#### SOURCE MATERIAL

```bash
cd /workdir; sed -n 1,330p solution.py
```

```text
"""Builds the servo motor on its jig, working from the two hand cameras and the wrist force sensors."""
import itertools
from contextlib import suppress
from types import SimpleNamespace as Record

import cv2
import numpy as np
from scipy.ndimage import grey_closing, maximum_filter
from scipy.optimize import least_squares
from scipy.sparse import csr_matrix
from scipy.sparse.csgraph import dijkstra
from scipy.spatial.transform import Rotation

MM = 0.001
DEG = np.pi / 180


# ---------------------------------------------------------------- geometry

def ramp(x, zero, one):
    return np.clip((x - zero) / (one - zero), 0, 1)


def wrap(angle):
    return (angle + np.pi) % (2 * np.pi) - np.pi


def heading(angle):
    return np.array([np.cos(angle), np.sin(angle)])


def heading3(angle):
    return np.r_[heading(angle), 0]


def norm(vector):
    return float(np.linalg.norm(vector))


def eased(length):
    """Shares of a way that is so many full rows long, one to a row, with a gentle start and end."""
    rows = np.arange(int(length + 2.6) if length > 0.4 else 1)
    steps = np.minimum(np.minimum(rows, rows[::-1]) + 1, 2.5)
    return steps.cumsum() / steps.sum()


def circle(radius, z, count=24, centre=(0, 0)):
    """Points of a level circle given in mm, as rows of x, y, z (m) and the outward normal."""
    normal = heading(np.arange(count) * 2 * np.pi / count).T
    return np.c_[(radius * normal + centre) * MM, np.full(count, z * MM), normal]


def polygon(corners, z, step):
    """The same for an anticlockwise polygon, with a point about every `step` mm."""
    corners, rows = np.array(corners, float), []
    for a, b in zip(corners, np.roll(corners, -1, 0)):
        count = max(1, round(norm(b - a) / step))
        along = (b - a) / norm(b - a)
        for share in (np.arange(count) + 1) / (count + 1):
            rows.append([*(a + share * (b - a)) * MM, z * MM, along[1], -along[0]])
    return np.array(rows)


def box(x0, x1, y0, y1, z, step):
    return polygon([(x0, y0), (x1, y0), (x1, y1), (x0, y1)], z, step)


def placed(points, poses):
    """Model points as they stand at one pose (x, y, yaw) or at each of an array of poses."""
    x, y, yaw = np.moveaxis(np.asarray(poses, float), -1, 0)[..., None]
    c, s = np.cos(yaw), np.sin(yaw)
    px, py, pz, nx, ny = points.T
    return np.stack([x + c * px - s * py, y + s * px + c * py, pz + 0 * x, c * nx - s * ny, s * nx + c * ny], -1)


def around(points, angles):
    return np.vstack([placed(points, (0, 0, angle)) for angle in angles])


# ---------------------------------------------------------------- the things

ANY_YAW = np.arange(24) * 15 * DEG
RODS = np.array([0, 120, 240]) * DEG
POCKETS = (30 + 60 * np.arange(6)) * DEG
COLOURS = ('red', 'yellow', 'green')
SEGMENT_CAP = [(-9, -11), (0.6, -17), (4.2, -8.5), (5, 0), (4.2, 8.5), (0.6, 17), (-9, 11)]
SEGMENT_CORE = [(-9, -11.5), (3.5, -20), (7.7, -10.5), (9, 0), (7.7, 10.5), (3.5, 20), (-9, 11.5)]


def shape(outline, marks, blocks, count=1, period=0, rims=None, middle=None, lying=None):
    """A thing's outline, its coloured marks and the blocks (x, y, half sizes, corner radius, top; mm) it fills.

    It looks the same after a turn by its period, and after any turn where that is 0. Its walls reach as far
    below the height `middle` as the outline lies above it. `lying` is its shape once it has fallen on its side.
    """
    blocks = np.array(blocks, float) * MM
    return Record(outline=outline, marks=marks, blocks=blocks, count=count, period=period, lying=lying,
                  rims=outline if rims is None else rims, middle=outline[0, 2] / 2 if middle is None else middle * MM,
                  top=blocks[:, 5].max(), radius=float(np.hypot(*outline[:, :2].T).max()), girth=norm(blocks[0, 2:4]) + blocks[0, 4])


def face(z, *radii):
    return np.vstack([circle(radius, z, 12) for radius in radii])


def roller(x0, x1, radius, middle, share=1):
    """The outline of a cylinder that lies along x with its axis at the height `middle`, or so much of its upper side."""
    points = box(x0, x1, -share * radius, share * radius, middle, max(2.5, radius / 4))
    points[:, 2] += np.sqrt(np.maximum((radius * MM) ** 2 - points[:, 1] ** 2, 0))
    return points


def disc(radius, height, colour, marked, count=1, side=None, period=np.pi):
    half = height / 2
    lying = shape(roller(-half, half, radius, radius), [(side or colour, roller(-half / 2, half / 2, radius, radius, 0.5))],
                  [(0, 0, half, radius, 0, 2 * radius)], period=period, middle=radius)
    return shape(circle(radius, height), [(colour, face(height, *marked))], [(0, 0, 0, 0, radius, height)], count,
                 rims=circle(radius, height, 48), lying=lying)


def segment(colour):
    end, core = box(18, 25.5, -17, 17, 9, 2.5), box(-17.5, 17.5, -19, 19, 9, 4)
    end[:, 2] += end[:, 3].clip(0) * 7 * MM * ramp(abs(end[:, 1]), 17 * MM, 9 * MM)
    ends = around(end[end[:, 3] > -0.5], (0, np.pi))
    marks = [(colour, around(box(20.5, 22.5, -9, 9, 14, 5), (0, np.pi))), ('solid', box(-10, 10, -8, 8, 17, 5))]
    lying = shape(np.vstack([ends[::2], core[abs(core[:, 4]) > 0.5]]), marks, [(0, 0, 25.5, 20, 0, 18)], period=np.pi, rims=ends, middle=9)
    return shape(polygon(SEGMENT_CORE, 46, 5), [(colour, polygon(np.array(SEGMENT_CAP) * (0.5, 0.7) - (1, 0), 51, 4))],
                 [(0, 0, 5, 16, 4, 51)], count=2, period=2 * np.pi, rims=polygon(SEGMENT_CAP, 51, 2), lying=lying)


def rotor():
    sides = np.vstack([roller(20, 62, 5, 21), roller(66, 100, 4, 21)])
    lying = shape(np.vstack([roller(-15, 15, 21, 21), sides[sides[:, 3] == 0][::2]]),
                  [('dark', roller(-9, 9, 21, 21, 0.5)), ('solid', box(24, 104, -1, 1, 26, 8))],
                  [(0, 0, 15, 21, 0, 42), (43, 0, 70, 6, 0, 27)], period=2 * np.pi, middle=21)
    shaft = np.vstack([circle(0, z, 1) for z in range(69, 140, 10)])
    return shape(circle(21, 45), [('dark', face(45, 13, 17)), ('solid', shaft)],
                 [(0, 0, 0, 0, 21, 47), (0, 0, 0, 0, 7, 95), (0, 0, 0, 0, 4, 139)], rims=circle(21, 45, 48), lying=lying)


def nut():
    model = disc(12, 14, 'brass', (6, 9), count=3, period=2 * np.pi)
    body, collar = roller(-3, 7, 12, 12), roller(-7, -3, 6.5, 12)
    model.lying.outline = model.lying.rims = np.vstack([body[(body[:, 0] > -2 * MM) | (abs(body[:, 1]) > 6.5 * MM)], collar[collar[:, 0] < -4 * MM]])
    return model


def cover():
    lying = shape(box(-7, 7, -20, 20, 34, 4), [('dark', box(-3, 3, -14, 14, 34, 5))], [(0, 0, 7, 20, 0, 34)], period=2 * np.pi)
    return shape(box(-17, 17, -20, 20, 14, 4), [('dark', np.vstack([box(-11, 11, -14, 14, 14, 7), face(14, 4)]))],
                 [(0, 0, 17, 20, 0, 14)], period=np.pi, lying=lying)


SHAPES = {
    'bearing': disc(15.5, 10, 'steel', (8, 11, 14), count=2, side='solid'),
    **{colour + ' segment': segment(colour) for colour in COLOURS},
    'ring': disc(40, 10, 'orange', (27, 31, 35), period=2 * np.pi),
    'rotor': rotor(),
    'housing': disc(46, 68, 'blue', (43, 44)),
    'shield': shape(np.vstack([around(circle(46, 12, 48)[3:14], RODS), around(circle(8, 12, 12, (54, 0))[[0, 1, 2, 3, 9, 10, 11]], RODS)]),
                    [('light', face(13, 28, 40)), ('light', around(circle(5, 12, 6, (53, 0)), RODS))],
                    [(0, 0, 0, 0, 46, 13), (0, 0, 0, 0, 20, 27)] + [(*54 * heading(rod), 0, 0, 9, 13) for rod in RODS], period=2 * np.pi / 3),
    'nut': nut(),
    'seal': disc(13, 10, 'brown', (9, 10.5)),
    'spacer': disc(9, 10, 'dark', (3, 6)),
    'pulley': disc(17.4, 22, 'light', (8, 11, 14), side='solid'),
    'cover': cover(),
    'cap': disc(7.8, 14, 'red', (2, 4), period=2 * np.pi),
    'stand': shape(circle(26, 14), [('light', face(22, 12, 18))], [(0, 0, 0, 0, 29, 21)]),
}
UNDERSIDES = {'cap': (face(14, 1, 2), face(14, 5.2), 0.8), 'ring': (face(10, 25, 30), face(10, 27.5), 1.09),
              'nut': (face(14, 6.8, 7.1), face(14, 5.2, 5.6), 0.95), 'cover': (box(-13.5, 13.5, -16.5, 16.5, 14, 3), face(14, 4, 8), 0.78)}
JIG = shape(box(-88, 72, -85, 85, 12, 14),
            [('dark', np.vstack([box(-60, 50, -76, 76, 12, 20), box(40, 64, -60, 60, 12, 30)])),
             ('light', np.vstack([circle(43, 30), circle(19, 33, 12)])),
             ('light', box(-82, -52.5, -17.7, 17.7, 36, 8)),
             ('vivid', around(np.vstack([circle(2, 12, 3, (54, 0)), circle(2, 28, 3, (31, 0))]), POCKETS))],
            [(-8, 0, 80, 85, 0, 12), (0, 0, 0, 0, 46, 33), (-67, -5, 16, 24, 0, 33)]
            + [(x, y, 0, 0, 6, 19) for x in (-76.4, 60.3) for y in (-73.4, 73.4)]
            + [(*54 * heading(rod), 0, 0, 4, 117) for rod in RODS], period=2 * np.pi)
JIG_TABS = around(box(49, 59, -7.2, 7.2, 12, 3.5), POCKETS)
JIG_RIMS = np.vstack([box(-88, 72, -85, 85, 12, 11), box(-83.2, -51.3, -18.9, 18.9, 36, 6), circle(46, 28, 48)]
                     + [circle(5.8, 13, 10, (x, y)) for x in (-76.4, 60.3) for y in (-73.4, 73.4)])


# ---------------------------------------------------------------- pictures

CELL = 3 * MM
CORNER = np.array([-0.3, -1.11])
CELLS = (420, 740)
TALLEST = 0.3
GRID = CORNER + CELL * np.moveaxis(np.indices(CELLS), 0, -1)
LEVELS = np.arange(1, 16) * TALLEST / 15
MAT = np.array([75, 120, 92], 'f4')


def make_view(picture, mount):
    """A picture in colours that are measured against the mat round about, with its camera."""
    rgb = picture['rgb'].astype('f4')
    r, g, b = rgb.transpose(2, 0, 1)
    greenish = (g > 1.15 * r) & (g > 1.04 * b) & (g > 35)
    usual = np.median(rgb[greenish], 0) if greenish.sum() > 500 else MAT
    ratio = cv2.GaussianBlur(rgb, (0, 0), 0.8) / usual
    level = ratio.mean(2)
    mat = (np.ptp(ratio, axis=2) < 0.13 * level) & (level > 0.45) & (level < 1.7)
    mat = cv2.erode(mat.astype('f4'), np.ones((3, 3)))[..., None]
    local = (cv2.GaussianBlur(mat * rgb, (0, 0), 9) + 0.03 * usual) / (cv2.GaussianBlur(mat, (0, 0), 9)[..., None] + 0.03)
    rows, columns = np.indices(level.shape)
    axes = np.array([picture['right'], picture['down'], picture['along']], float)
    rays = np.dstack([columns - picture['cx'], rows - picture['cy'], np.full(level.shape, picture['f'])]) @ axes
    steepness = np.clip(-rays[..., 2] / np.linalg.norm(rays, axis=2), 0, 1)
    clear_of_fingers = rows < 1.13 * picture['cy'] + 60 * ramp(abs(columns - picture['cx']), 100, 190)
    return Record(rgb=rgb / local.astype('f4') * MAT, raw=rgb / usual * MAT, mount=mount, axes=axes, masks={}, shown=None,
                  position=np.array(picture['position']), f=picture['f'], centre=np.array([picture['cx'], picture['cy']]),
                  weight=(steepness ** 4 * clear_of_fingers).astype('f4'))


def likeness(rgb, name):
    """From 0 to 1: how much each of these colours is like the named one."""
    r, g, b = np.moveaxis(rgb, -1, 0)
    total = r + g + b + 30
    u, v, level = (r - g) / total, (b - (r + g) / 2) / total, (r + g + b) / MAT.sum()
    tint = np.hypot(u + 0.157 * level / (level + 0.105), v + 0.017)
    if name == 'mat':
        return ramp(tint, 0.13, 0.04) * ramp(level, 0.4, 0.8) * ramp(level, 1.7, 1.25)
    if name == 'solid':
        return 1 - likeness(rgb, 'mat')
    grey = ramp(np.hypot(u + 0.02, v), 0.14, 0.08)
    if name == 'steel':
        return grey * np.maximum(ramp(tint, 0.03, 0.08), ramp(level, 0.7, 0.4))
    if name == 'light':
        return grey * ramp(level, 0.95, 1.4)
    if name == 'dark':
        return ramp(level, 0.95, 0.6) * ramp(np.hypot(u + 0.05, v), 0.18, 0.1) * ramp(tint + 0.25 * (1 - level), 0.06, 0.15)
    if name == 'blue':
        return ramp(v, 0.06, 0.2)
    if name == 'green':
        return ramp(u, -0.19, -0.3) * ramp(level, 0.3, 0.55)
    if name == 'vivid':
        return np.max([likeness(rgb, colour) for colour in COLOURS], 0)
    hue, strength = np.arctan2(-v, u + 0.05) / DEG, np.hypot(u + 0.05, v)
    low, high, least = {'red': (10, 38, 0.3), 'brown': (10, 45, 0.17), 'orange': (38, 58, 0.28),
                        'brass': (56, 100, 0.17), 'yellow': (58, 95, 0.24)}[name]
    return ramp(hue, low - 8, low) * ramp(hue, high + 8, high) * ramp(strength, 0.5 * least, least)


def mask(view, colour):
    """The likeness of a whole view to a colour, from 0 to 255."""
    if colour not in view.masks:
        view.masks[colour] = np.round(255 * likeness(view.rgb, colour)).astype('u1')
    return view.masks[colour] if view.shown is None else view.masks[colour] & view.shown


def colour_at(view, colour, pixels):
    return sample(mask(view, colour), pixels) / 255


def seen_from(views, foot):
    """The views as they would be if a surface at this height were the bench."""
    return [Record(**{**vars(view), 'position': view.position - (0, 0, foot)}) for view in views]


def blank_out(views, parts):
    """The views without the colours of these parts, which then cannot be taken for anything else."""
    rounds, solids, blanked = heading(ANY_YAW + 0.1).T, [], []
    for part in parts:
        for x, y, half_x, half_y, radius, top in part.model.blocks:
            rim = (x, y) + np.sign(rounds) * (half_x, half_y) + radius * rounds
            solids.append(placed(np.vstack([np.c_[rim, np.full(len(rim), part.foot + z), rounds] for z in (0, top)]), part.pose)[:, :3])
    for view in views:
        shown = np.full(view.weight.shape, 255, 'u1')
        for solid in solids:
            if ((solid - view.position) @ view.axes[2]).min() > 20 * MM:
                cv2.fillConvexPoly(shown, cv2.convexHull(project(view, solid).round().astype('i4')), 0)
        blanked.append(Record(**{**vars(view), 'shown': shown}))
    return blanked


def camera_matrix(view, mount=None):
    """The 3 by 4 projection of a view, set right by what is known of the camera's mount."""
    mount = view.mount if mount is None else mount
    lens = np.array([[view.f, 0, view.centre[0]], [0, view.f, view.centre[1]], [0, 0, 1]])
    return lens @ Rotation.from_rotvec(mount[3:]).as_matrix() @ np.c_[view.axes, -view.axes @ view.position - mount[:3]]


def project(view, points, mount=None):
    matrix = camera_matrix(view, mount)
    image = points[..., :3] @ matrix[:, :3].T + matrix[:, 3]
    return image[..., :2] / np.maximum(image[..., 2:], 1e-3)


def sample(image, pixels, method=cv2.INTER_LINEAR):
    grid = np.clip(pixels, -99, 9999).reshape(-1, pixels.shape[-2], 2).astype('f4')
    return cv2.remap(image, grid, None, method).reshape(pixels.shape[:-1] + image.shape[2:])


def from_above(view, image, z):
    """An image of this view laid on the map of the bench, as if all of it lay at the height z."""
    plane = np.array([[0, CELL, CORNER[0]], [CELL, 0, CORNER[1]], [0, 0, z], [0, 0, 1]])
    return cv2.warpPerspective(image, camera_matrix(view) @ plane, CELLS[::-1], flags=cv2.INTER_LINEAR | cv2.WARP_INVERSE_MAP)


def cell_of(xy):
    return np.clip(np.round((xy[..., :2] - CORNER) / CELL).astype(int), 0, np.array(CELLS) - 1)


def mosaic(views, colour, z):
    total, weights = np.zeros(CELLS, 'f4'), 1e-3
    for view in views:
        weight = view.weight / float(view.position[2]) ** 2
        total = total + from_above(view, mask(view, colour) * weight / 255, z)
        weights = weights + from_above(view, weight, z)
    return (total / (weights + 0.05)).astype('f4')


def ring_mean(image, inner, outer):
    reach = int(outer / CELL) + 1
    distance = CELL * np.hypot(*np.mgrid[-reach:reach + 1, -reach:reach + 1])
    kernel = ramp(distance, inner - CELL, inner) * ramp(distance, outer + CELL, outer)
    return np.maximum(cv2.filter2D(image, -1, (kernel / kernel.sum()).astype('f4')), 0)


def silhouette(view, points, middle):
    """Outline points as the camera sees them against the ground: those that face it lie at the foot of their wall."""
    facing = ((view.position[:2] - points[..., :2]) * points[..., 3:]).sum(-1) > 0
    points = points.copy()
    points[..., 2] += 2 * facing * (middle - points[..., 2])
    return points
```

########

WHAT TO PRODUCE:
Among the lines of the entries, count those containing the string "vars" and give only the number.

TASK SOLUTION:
2